Introduction to Sensing

Sensory information (light, heat, touch, sound, odor, taste, movement, and so on) is the second form of energy input in the Wellness Energy System. Vast amounts of energy are received from our environment and channeled by our physical senses (and possibly through other senses that are less well understood). These energies are necessary for our protection and survival, and they serve as our most basic form of communication.

If the doors of perception were cleansed, man would see things as they are, infinite. - William Blake

It is through the senses - seeing, touching, smelling, hearing, tasting, temperature, movement (kinetic and kinesthetic senses), and others - that we come to know and enjoy the world. Our ability to work, to feel pleasure, to communicate with others, and to impact the world is directly related to our efficient use of sensory energy. In the context of wellness this means appreciating the senses, taking care not to abuse them, and using them more creatively.

Everywhere there is sad evidence that many of us have lost our senses." You probably know people who burn their skin, allow it to blister and peel, and then go back for more in an attempt to look "healthy" and "sexy" in their summer clothes.
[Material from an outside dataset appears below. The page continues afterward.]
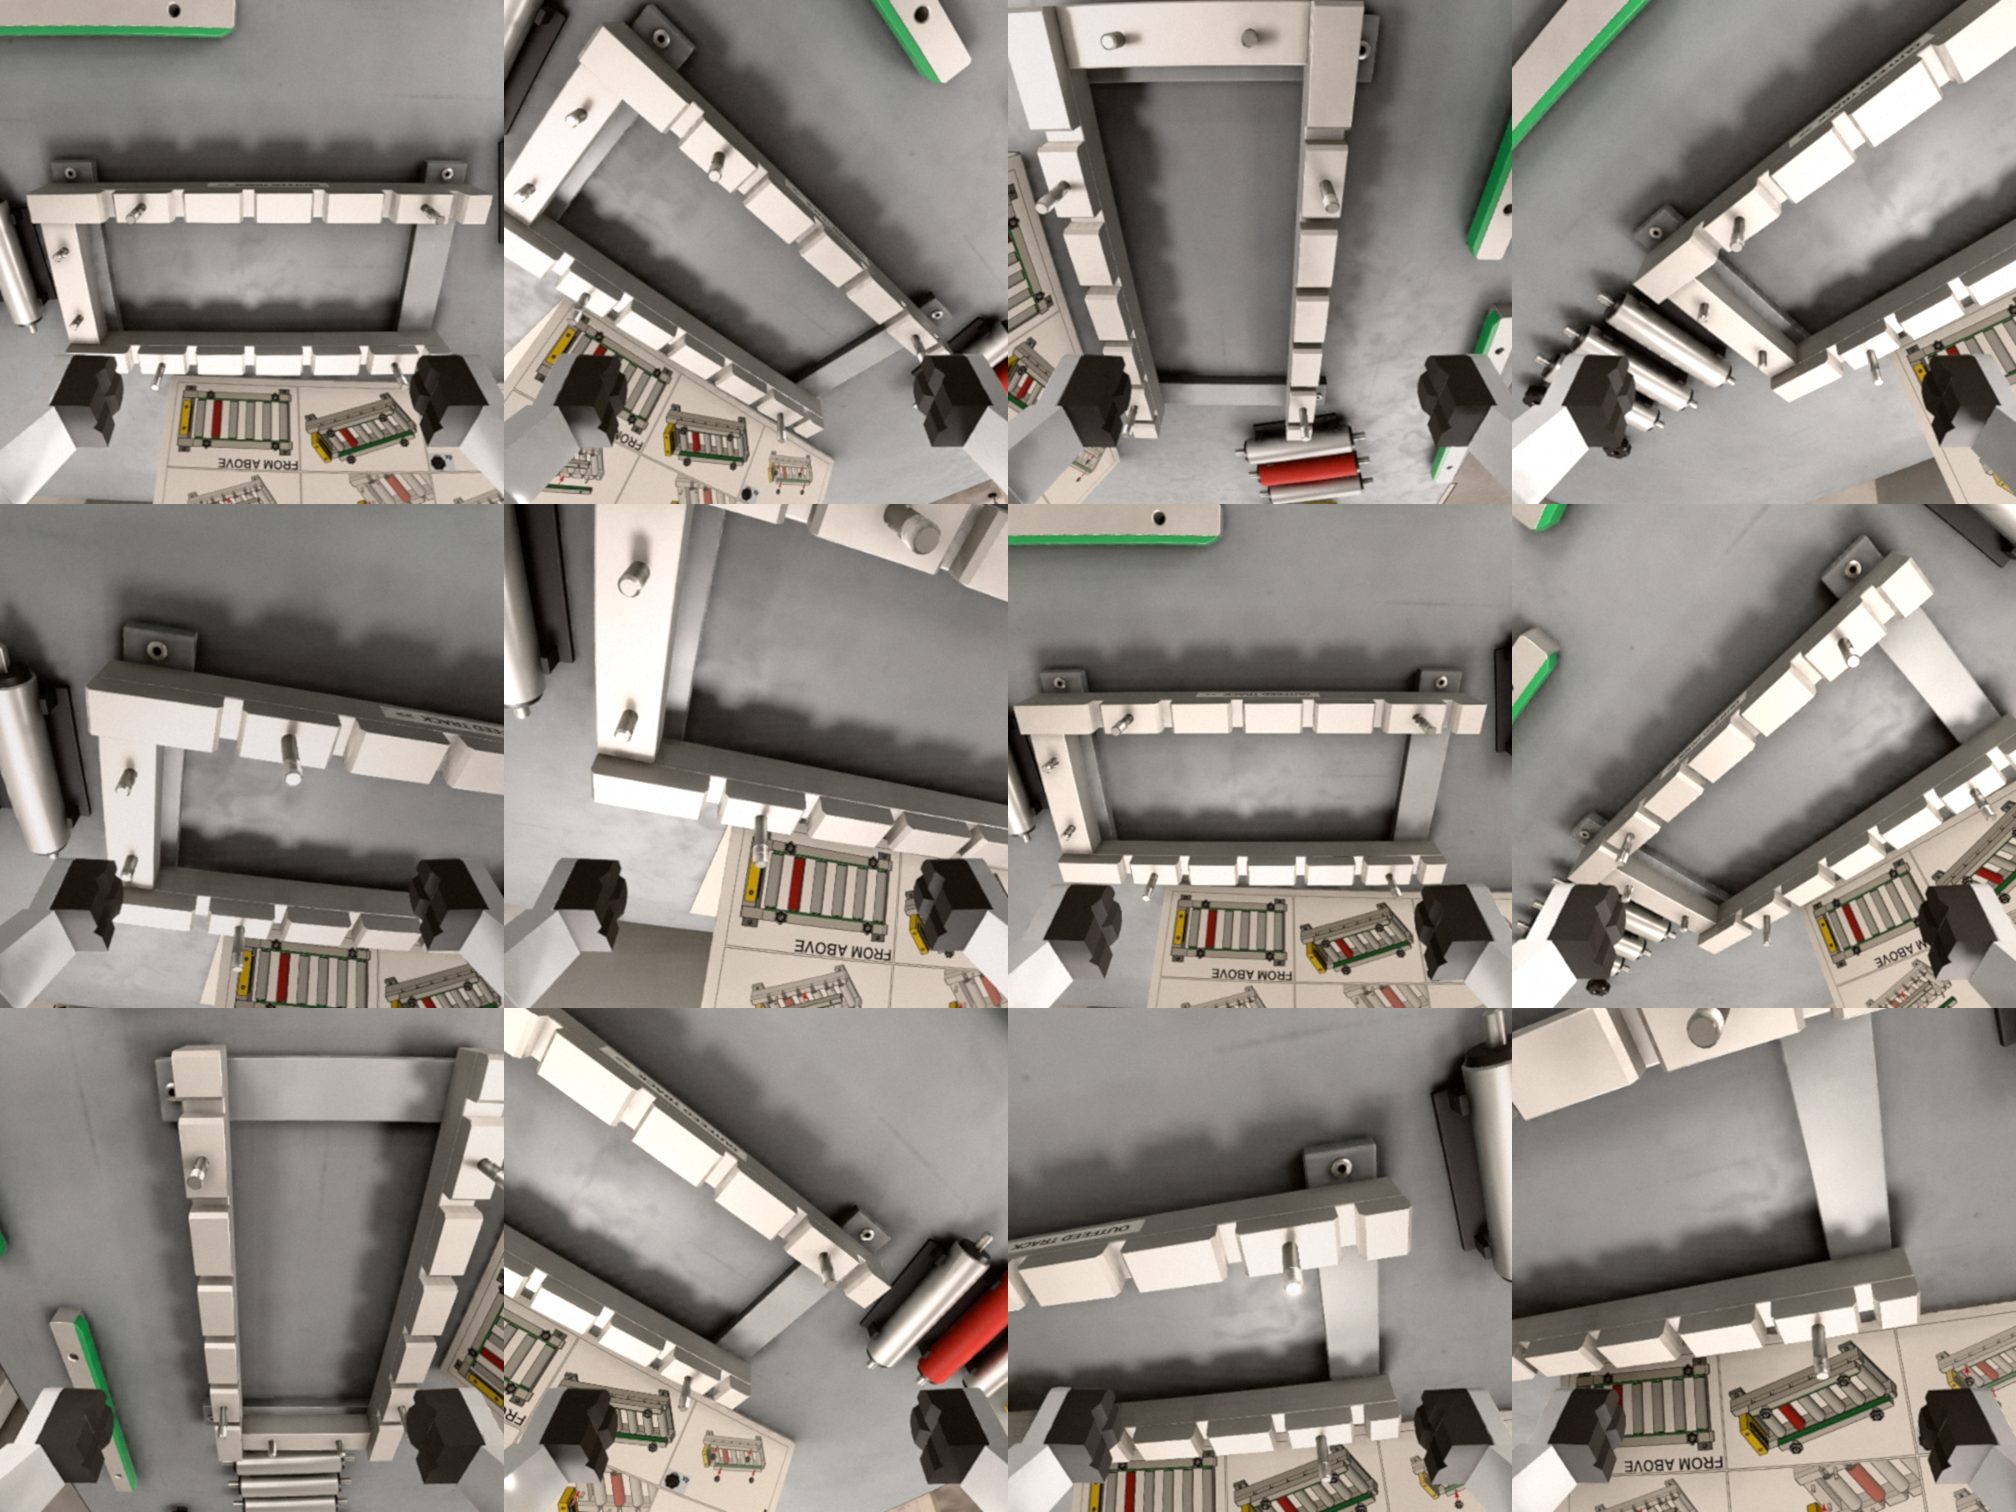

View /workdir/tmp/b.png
The noise of dishwashers, air conditioners, power tools, trucks, and loud music invades everywhere, making us irritable, angry, listless, or unable to sleep. Loud sounds from machinery and music can actually damage our delicate hearing mechanisms and cause headaches and hearing loss. When it comes to tasting, many of us tax our digestive systems constantly with food that is too hot and beverages that are too cold, ending up with burnt tongues and stomach pains. We move apathetically through an environment filled with chemical pollutants, hoping that we're not absorbing too much nuclear radiation from the power plant upwind. The more we abuse our senses with these types of overstimulation, the more we dull ourselves to their subtle warning signals - the body's cries for help, for balance.

The flip side of this sorry state of affairs is the withdrawal from sensory stimulation. Our fears cause us to freeze up when we are being touched. With depression and boredom, we turn inward and often neglect our need for sunlight and fresh air. With grief, we numb ourselves to the outside world as we attempt to cope with a loss. Studies of young mammals clearly indicate that early deprivation results in lowered activity, improper physical development, and many failures in sexual functioning.*

Your senses are marvelous instruments that require vigilance to keep them in tip-top operating condition. Becoming a skilled technician in their care and creative use is one of the foundations for wellness. This chapter is your owner's manual for the senses. It will deal with touch, movement, temperature, sight, sound, and smell (taste is covered in the next chapter). This chapter is about coming to your senses.


* Montagu, A., Touching: The Human Significance of the Skin (Perennial, 1986), 31-37.